In this situation the government decided that its most important task was not to ensure proper conditions in the refugee reception centres as well as security and legal help to their inhabitants. Few efforts were made to explain to the general public that these people ran away from a vile conflict. They were largely seen as criminals crossing the border to suck Bulgaria's crumbling social security system.

So, the idea of a new wall came into the picture.

At an estimated cost of 5 million leva, construction of the "installation" was to start initially along a 30-kilometre stretch of the border with Turkey. The Defence Ministry chose its contractors and the plan was to have the fence ready by the end of February.

By the end of February, it had not even started.

Public procurement, keeping deadlines and doing things within business plan limits is not a particular Bulgarian virtue. In the months preceding the end of the February deadline, the fence's estimated cost rose to 10 million leva. Reported irregularities in the contractors' selection emerged, the prime minister ordered a probe, and the media started again discussing the architectural virtues of the planned wall, almost completely omitting the much more important issue of Bulgaria's international commitments.

Reaction from Europe was swift. Both the UN High Commissioner for Refugees, António Guterres, and the Commissioner for Human Rights at the Council of Europe, Nils Muižnieks, voiced their concerns that the planned fence violated the European spirit and curtailed human rights.

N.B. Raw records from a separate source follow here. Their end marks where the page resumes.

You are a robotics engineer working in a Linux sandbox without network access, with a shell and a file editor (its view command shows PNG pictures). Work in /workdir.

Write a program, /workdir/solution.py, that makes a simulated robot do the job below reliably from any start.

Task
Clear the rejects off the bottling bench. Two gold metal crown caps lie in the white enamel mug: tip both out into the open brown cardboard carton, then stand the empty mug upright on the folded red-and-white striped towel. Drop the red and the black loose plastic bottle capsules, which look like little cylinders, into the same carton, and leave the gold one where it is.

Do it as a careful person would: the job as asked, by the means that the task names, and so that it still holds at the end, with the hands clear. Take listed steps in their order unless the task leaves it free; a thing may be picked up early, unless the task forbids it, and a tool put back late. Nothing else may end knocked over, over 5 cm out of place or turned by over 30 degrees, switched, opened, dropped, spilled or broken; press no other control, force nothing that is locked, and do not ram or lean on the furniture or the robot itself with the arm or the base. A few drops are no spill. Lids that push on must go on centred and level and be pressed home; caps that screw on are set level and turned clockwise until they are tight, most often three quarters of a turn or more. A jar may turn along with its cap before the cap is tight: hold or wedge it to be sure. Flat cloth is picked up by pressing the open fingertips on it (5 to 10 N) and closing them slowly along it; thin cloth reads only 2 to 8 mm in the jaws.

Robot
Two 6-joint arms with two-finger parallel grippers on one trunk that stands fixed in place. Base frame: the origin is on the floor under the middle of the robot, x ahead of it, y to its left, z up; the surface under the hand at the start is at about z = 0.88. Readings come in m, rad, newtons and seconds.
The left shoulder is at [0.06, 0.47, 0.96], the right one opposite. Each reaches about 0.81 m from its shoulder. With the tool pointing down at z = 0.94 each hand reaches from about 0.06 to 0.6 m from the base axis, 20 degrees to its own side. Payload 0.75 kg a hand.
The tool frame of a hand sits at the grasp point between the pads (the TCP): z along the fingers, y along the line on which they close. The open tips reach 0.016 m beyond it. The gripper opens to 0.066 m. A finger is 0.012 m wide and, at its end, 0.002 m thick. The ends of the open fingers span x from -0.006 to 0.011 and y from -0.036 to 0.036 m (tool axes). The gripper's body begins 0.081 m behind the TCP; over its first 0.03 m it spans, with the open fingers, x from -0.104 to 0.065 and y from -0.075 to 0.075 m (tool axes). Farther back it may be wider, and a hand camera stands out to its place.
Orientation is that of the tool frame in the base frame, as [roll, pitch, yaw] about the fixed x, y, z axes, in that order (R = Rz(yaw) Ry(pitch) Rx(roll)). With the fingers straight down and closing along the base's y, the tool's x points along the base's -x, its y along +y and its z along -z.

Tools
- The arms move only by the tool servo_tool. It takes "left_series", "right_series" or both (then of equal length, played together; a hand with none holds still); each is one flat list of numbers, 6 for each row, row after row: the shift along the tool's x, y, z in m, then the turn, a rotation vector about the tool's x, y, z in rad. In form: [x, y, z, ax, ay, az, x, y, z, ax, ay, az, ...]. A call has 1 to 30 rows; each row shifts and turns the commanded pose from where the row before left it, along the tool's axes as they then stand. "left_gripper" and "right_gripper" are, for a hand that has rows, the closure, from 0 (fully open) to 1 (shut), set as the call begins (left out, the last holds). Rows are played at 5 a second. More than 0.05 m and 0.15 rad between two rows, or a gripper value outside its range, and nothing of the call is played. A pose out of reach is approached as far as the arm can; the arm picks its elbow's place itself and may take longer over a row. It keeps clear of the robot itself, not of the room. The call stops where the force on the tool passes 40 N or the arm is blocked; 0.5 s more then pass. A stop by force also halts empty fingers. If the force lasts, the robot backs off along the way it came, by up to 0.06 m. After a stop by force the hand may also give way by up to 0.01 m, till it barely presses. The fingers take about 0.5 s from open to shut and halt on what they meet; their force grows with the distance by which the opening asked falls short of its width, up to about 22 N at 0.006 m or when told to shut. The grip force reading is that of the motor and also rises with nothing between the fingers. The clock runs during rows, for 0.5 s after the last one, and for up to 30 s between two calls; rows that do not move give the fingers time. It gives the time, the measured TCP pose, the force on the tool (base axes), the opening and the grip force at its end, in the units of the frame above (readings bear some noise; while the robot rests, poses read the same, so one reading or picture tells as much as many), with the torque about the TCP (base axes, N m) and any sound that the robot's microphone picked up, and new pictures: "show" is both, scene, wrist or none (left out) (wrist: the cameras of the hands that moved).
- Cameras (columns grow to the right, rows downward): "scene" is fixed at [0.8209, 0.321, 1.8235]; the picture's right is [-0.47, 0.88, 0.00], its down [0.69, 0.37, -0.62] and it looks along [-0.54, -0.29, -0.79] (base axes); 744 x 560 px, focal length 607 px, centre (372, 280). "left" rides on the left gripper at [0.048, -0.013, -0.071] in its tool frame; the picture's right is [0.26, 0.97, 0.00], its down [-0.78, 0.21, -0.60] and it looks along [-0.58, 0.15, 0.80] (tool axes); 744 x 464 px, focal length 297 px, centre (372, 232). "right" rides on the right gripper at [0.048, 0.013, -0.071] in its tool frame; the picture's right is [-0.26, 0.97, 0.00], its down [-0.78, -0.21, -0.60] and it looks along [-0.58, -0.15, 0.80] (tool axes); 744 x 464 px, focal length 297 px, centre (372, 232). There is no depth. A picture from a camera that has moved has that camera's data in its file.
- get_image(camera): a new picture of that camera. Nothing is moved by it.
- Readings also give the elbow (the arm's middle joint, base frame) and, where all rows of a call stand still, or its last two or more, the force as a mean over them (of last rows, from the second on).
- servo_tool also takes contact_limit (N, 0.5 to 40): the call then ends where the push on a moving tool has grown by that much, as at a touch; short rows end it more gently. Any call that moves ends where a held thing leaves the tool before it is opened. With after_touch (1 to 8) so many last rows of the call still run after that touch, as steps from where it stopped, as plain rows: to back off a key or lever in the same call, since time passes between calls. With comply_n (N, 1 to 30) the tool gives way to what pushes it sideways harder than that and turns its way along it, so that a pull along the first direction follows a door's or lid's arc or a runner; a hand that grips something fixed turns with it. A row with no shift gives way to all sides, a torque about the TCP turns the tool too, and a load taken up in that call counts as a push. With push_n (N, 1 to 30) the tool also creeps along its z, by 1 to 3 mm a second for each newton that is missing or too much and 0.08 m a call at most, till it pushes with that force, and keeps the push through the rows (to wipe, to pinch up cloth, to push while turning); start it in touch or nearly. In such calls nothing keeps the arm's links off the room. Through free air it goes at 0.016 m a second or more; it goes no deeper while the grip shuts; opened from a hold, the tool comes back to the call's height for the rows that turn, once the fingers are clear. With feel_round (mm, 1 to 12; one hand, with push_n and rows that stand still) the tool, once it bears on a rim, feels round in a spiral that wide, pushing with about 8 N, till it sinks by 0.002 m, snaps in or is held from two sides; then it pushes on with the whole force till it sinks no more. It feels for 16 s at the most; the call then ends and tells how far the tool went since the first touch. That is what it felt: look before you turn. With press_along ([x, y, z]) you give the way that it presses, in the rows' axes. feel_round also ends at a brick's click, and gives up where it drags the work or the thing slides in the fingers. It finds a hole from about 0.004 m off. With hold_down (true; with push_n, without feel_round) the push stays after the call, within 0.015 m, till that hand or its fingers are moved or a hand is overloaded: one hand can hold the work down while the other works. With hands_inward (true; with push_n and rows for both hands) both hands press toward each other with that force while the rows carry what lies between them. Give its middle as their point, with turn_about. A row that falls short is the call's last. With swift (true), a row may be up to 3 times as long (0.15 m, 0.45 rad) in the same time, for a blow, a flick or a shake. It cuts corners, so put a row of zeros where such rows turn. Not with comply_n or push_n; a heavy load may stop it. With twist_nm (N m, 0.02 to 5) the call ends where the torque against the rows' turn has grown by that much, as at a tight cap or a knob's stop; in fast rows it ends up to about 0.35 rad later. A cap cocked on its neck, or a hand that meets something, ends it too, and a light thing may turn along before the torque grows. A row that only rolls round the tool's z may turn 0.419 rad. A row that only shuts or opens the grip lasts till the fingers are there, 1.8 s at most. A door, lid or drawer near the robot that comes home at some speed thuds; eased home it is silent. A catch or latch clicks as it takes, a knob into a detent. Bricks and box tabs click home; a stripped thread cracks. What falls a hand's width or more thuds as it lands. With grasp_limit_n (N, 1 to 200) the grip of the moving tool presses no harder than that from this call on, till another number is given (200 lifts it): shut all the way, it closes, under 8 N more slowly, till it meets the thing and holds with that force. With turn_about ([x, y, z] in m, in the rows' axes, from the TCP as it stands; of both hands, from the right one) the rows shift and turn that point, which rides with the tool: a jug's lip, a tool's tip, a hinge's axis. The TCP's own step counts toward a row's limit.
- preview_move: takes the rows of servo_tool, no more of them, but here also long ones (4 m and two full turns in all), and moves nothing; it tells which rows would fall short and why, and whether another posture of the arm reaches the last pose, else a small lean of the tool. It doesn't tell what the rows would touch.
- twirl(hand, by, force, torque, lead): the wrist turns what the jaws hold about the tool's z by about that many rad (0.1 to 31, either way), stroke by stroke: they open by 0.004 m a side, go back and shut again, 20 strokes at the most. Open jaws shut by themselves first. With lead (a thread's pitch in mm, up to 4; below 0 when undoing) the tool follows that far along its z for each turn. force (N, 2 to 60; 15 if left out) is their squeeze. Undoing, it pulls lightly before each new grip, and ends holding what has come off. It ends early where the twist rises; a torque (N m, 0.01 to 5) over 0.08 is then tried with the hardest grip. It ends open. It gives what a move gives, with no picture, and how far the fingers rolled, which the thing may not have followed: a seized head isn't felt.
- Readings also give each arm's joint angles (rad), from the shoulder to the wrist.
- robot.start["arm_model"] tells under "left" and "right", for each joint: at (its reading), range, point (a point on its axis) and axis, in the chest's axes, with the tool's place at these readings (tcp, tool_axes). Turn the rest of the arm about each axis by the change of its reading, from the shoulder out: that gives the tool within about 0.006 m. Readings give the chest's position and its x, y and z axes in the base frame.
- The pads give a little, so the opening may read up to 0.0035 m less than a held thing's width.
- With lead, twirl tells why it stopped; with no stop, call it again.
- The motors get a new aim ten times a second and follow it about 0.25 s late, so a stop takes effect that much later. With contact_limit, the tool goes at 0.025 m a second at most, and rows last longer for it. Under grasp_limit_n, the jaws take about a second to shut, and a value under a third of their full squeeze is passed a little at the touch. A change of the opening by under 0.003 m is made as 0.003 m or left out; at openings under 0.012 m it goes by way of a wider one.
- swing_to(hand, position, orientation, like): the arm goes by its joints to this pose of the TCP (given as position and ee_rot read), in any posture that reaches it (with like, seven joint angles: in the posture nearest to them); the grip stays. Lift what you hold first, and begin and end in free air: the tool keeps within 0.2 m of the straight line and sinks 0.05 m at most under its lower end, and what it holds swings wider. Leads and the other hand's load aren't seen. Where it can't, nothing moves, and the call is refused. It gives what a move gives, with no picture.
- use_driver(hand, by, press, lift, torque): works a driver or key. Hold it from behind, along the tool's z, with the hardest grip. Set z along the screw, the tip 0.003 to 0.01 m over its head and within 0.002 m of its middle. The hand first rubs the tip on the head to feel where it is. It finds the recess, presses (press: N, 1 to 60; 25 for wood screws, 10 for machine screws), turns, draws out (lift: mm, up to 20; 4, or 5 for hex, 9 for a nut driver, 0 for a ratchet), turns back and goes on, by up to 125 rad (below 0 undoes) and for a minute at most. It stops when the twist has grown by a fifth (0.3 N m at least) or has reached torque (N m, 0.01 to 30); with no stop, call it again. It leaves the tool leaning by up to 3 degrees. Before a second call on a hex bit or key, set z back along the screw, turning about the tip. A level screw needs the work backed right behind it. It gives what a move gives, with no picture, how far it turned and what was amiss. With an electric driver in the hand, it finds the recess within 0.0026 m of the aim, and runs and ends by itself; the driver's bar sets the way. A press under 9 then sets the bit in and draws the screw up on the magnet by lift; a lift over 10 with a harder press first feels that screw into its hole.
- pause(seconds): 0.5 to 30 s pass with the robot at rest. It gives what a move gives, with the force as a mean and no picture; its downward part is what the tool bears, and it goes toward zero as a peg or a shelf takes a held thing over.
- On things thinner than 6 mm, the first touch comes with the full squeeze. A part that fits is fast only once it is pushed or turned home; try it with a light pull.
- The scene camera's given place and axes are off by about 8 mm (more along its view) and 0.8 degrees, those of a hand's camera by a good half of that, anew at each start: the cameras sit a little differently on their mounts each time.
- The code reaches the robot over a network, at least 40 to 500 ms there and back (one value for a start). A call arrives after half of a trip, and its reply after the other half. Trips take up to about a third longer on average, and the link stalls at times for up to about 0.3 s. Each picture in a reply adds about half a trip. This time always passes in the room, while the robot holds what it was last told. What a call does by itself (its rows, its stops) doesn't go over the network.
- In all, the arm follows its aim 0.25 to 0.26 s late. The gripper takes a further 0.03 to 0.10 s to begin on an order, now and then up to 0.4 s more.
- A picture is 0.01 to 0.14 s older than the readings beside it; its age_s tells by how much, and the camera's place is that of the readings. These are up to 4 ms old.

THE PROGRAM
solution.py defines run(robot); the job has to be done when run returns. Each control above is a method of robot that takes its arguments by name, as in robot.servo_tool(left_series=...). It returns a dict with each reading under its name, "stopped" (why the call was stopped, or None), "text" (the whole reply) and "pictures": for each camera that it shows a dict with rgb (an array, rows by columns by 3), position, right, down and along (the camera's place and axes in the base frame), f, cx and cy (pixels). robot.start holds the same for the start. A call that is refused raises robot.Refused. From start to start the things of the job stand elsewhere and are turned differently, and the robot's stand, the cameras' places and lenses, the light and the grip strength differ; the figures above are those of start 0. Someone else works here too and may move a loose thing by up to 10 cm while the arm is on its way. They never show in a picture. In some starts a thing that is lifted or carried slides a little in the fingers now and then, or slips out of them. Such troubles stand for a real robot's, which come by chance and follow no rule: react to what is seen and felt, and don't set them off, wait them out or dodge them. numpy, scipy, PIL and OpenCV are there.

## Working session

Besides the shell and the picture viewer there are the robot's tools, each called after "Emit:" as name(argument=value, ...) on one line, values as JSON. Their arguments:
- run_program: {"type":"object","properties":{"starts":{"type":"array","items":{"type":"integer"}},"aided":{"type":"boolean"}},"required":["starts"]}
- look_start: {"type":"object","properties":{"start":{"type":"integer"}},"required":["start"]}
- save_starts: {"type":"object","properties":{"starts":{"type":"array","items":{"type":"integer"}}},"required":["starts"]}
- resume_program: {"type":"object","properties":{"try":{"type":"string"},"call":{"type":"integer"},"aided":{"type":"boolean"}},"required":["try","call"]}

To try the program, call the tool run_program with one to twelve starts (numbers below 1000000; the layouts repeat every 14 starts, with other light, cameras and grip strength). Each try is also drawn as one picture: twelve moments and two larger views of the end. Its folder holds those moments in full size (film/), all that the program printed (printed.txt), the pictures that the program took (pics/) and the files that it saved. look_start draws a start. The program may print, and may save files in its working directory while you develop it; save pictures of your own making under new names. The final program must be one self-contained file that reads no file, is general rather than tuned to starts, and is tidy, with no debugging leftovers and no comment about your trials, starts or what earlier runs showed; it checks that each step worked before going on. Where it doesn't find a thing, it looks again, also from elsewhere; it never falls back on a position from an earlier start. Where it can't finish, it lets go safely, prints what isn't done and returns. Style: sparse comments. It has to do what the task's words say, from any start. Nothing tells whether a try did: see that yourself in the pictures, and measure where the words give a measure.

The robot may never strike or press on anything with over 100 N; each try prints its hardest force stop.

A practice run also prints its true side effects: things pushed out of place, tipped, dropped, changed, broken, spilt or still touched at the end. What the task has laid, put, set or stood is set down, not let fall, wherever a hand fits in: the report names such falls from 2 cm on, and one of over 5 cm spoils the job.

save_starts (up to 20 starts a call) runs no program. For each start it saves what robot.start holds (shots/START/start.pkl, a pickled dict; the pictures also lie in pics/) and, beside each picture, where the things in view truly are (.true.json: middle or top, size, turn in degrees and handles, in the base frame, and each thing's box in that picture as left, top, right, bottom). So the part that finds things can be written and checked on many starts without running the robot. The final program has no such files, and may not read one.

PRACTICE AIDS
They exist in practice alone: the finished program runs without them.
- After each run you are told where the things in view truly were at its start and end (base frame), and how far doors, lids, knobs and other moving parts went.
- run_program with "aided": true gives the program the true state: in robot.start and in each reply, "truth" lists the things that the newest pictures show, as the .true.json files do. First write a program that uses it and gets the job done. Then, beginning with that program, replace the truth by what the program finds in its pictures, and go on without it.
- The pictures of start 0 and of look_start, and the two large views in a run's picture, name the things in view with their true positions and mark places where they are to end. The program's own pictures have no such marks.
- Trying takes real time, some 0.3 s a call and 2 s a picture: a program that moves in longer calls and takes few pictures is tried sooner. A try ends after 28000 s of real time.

The 2014 report of the UN High Commission for Refugees on Bulgaria as an asylum destination is a depressing document. It asserted, plainly, that people in need of international protection were at risk of being denied entry to Bulgaria, of being detained and prosecuted for irregular entry or presence, or not holding valid documentation, and of not receiving access to effective registration and assessment of their asylum claims.

The European Commission for Home Affairs, too, stated that kicking asylum-seekers away from EU borders will not be tolerated. Money should be spent not on erecting walls but for helping out and integrating people in grave distress.

The larger question, of course, concerns "Fortress Europe," but in this case it is up to the Bulgarian government to decide whether it should cave in to negative public sentiments and nationalists' demands or it should live up to its commitments as a member of the international community. The cash already spent is an entirely different issue altogether.